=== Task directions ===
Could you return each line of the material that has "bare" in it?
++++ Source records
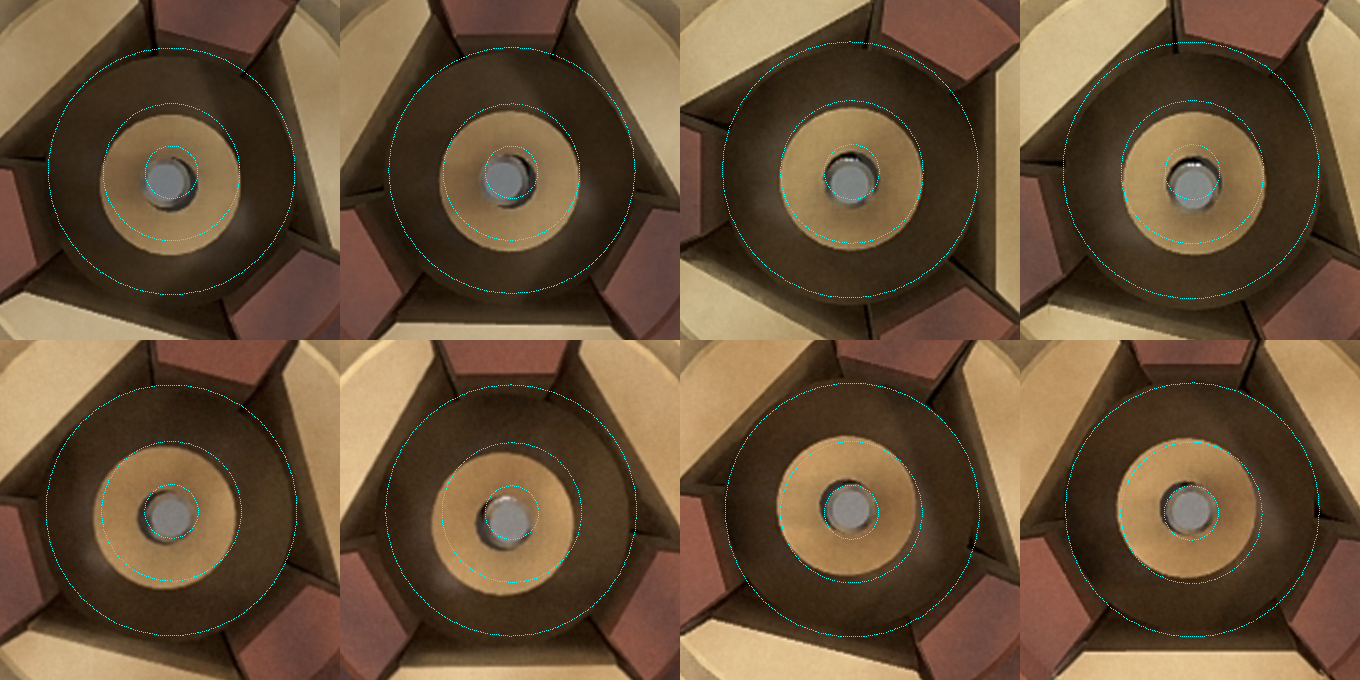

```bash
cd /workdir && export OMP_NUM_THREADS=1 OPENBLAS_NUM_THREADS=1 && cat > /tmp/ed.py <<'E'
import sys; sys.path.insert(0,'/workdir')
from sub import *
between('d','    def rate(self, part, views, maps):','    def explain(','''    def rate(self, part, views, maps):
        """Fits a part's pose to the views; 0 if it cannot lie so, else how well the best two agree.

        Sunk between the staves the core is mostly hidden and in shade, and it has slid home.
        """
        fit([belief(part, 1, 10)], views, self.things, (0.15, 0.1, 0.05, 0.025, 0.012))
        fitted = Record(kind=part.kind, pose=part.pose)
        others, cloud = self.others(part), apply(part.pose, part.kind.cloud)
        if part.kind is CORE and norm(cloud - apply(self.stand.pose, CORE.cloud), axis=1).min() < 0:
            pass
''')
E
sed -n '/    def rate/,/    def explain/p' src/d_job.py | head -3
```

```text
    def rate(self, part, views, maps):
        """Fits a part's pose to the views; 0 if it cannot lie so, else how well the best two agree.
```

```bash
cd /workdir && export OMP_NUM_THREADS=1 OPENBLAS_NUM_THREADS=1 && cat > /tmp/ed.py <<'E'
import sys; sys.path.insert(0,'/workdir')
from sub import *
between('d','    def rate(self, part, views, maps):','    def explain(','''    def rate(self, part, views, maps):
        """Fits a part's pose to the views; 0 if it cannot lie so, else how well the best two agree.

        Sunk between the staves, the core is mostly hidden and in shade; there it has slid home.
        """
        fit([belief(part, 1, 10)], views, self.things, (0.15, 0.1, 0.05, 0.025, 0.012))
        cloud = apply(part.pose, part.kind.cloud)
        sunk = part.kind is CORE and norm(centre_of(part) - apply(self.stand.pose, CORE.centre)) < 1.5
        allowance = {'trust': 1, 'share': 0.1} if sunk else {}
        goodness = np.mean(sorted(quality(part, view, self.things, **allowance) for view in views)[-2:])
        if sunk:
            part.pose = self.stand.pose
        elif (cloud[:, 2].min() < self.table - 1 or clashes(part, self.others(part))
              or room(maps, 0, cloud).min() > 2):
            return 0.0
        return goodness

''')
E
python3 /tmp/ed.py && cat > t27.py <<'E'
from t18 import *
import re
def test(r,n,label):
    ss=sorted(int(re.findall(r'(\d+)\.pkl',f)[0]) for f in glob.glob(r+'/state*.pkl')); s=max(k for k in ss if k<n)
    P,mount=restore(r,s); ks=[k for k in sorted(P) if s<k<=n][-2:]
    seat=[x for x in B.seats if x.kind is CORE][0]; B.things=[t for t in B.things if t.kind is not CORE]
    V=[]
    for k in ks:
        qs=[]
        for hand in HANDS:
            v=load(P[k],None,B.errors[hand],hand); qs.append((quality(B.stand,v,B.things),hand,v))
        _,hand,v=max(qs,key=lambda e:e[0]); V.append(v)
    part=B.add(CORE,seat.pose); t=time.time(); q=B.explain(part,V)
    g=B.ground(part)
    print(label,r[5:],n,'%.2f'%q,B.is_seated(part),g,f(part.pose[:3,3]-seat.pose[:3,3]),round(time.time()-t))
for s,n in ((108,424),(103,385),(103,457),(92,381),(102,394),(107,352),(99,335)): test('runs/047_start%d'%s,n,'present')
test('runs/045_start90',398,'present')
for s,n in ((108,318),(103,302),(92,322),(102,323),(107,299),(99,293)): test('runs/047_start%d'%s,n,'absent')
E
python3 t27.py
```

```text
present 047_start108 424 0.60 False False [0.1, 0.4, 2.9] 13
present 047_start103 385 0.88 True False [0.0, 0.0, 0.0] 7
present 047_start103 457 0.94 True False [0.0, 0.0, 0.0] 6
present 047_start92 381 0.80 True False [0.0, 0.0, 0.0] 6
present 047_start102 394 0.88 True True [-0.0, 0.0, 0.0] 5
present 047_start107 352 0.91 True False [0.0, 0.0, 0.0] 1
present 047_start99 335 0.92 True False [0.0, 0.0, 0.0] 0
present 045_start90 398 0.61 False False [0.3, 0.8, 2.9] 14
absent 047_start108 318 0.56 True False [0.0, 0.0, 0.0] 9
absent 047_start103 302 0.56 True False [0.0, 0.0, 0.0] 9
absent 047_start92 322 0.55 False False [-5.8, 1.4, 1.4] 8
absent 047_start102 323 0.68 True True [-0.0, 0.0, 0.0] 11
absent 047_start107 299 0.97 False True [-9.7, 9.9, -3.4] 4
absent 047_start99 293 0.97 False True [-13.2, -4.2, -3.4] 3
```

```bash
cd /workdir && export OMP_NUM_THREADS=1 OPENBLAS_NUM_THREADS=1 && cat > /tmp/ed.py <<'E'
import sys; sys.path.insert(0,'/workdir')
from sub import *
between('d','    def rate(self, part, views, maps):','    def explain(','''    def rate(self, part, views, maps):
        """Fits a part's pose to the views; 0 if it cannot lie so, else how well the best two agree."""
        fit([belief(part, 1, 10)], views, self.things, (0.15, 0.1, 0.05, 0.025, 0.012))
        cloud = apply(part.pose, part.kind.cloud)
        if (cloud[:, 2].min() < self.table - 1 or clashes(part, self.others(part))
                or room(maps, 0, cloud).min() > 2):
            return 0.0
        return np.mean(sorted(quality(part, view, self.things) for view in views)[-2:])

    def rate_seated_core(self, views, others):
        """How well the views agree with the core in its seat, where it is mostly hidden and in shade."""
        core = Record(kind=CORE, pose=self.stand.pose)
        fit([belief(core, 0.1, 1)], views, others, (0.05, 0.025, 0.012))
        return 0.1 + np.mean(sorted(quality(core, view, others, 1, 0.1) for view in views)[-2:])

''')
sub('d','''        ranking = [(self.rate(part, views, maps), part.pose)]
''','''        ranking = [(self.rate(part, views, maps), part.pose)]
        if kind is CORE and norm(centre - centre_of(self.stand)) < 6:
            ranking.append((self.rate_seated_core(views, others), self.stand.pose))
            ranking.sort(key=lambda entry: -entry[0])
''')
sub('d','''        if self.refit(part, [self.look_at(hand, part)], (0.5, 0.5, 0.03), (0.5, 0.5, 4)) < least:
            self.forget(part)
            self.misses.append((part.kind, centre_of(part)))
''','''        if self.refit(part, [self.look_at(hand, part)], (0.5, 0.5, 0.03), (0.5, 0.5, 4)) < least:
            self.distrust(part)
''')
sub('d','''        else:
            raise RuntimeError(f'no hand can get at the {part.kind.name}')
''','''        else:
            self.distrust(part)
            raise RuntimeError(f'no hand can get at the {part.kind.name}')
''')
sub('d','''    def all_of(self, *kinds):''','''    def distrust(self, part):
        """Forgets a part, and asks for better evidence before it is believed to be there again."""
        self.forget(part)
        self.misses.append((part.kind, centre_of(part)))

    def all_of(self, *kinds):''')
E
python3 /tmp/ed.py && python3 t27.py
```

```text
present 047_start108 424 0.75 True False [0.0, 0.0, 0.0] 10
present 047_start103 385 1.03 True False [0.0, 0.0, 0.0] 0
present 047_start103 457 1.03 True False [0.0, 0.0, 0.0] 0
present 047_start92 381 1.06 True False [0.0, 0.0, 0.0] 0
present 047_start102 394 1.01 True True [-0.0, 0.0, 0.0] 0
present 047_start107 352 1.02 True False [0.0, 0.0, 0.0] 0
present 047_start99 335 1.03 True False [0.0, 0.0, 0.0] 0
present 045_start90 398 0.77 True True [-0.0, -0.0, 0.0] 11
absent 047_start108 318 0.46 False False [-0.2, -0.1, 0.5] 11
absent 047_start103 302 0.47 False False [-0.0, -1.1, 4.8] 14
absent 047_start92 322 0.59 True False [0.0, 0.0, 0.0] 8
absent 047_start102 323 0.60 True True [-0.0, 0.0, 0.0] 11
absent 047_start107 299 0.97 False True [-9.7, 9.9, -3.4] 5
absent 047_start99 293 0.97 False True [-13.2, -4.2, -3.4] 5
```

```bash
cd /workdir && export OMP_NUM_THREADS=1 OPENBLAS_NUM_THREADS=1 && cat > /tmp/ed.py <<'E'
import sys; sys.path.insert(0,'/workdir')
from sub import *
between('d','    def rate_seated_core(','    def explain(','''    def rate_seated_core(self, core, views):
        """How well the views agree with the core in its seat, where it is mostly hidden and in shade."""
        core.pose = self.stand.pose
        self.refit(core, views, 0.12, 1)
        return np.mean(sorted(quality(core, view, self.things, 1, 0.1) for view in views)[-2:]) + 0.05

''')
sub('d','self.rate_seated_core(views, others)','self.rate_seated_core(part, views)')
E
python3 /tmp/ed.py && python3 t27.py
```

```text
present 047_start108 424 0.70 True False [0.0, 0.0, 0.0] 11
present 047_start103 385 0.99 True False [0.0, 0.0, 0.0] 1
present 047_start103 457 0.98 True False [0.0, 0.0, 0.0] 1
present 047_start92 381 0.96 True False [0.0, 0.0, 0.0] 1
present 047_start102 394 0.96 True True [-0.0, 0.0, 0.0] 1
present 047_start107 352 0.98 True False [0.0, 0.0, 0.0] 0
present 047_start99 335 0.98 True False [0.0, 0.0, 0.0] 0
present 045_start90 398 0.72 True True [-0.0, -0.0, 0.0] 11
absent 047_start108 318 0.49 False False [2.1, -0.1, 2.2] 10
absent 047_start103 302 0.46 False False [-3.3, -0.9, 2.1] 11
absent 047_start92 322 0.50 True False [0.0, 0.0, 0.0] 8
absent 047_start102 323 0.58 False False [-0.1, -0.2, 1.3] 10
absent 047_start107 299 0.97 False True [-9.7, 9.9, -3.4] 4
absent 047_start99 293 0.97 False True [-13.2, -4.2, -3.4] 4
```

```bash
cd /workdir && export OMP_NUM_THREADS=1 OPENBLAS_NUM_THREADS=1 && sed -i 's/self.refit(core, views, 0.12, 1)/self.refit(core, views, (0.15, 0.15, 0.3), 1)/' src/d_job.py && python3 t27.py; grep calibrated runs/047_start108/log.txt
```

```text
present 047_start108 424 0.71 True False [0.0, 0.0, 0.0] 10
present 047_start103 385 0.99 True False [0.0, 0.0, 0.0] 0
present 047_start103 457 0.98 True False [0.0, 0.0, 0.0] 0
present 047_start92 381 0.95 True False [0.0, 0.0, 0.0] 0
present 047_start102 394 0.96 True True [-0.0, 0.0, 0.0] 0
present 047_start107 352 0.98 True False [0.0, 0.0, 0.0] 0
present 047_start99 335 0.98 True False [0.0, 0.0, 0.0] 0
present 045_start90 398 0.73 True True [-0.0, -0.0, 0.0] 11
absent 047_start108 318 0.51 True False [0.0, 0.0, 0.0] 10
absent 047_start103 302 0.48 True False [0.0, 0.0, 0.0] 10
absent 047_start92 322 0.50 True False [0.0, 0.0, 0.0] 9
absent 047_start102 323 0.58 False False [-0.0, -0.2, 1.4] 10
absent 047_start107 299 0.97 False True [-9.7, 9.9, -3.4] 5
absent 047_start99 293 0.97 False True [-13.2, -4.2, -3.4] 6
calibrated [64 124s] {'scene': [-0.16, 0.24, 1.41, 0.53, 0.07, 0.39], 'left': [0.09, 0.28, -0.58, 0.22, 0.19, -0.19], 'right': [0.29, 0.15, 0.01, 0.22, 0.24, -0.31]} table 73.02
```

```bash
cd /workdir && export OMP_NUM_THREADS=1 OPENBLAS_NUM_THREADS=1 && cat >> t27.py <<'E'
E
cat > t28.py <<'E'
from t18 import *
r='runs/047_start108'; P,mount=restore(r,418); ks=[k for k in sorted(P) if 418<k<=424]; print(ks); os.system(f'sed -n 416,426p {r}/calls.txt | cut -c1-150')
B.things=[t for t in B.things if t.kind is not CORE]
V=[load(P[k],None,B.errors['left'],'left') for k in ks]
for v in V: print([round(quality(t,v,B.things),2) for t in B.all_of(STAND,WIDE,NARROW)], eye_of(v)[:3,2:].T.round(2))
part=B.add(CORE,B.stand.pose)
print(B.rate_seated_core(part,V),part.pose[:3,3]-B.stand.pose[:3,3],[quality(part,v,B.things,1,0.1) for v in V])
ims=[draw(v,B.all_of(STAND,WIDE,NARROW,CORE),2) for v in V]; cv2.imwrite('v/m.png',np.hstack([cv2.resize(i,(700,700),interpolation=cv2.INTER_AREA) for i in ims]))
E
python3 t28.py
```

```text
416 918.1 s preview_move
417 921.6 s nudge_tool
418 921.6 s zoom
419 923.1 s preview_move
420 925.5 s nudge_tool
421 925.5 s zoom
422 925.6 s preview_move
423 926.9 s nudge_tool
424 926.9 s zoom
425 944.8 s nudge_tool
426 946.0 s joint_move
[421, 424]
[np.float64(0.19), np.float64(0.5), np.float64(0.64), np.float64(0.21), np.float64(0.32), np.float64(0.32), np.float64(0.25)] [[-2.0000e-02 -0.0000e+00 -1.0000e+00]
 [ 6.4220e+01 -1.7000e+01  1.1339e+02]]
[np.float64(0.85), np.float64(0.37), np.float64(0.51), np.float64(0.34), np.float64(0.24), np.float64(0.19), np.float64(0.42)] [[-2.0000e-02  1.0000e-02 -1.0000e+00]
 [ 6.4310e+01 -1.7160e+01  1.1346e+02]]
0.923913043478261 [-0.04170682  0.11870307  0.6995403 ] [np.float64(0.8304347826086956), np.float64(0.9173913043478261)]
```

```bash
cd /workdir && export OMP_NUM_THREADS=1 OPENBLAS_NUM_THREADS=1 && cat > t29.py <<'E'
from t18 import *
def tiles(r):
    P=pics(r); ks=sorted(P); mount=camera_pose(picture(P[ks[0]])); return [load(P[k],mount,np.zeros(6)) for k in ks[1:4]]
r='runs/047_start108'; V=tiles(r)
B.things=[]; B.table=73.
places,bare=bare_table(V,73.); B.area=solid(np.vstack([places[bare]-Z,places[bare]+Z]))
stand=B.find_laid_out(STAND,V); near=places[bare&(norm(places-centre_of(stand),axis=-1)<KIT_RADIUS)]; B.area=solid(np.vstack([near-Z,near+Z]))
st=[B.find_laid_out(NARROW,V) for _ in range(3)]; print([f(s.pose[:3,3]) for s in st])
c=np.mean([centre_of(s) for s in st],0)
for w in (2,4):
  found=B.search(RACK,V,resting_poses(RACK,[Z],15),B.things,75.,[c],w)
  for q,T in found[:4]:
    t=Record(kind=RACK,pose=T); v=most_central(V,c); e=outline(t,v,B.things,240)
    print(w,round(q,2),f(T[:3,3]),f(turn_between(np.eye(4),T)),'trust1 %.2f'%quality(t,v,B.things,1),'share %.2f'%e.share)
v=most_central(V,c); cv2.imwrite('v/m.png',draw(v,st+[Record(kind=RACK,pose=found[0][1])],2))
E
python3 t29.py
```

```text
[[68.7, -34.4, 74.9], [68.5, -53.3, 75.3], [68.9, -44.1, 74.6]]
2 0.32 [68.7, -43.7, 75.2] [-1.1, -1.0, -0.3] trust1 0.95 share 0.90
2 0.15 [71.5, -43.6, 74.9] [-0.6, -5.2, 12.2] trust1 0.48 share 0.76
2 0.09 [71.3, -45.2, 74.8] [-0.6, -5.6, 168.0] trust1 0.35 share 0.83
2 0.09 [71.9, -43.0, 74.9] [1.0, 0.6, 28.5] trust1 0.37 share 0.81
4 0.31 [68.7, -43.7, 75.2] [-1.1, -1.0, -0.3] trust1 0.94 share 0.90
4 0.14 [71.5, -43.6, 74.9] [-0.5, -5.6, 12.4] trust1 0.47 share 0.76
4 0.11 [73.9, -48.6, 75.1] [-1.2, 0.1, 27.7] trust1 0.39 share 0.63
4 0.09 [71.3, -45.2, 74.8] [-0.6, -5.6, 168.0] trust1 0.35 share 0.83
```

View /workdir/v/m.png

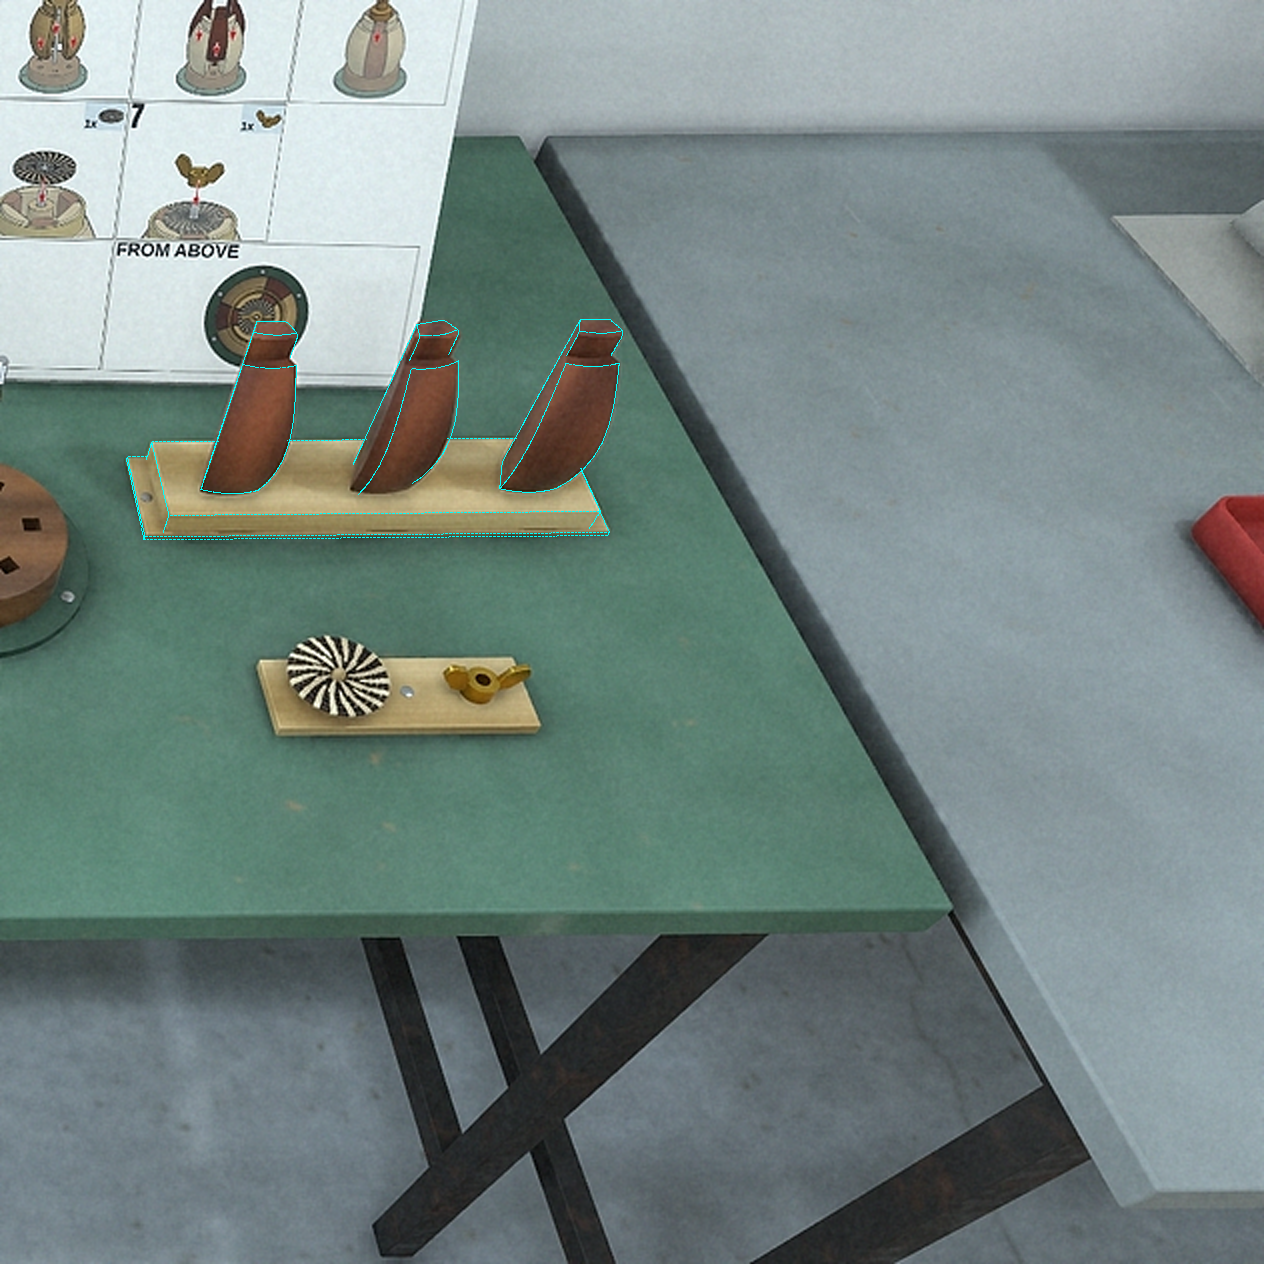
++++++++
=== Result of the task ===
places,bare=bare_table(V,73.); B.area=solid(np.vstack([places[bare]-Z,places[bare]+Z]))
stand=B.find_laid_out(STAND,V); near=places[bare&(norm(places-centre_of(stand),axis=-1)<KIT_RADIUS)]; B.area=solid(np.vstack([near-Z,near+Z]))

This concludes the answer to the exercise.